Markets. Bullish on wall street. With this volatility in gold he is only deploying new cash in the US markets. If he has a lot of hedge ETFs he gets some that are not hedged. He has been using the VB, which is 660 stocks, generally more diversified and mid cap, generally lower cost. He has never been a gold bug. There are some good trading opportunities for those that want to trade gold. The XIUs are as a far as he is willing to go.
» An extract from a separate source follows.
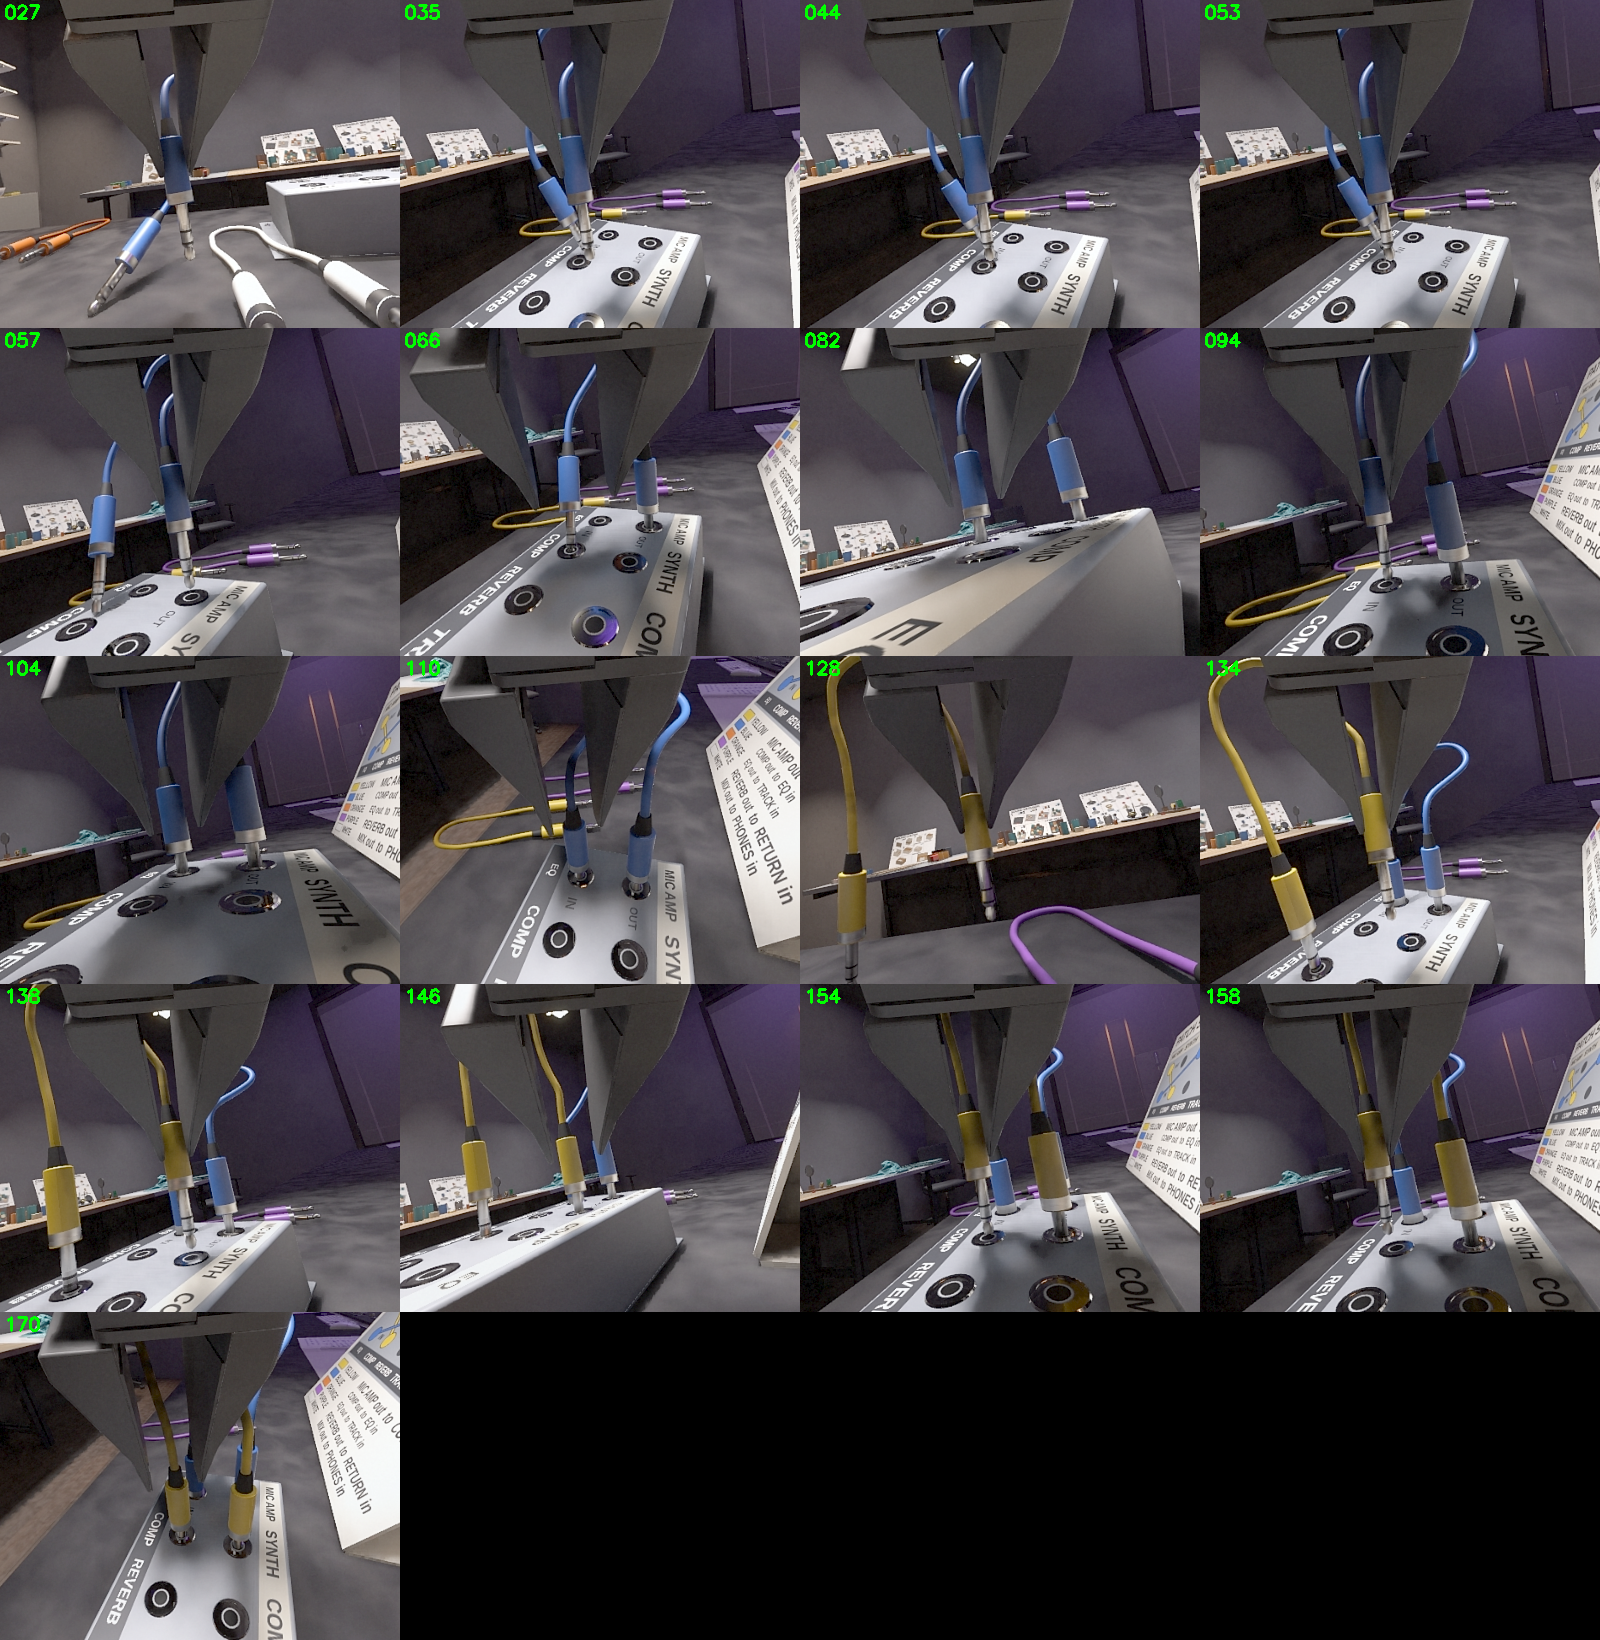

Markets. Earnings have been relatively good and will be reasonable through this year. We got a pullback in the TSX but he would like to see it in the S&P and Dow. He is sitting on about 8% cash. Thinks he will be able to start buying into May or June. Looks for companies with a nice balance sheet that pay a good dividend. In the US economic numbers are not that robust but in the 3rd and 4th quarters you will see it is very different. There is an opportunity to buy European companies and to do quite well with them down the road, but there will be volatility.
Market. There are worries about the commodity sector, which dominates the TSE and this is an area where he is somewhat underweight. Has been moving his weight up in foreign equities. When he runs his wider screens, he is finding better quality companies at even more attractive valuations in the US market. A lot of companies he owns have been growing their dividends at 10%-15%. Likes the iPhone and Tablet market. (See Top Picks.)
Markets. 1st quarter we had a big run as we have historically had, which was on the back of the RRSP and the 401K in the US. Typically after Q1 we see a slowdown. Then towards the end of the 4th quarter the market starts to pick up and repeat the cycle. Intensity of the 1st quarter was actually stronger than it has been in the last 4 years. He is expecting the US to continue to recover. Industrial production is continuing to improve, as it has done in the last 4 years, and coming off a very low employment level. Europe is getting the bite of austerity and that is starting to show up in a number of companies’ earnings. Also higher taxes are there, so slower growth in Europe is going to be the main thing moving forward. Asia generally is recovering. India is an interesting pocket and has had some interesting numbers. Latin America generally is going to have a slower period of growth, really on the back of lower commodities. Generally modest growth globally but there will be some pockets to pick up for those looking for global exposure.
Markets. Europe. Worst is definitely over for the financial services sector, which has taken a beating over the last few years. Most companies have recapitalized themselves but they are not yet getting credit for that from the markets. Earnings have started to rebound. Insurance sector is a big sector and the banking sector has valuations way below where they are in North America. All the bad loans are slowly working their way out of the books. Every new loan over the last couple of years has been excellent with high margins, low risks. Loan books have become very, very strong. Earnings are poised to rise even though the economy is still flat lining in a slight recession. Japan. There is still massive value here. Market is up but it is still a fraction of the valuation you will find anywhere else in the developed world as well as emerging markets. Canada. Still sees this as a market that could very well possibly continue to flat line or slight decline. Still somewhat negative on metals and mining. Doesn’t see much upside in the oil/gas sector. With home prices poised to soften here, he is somewhat negative on Cdn banks.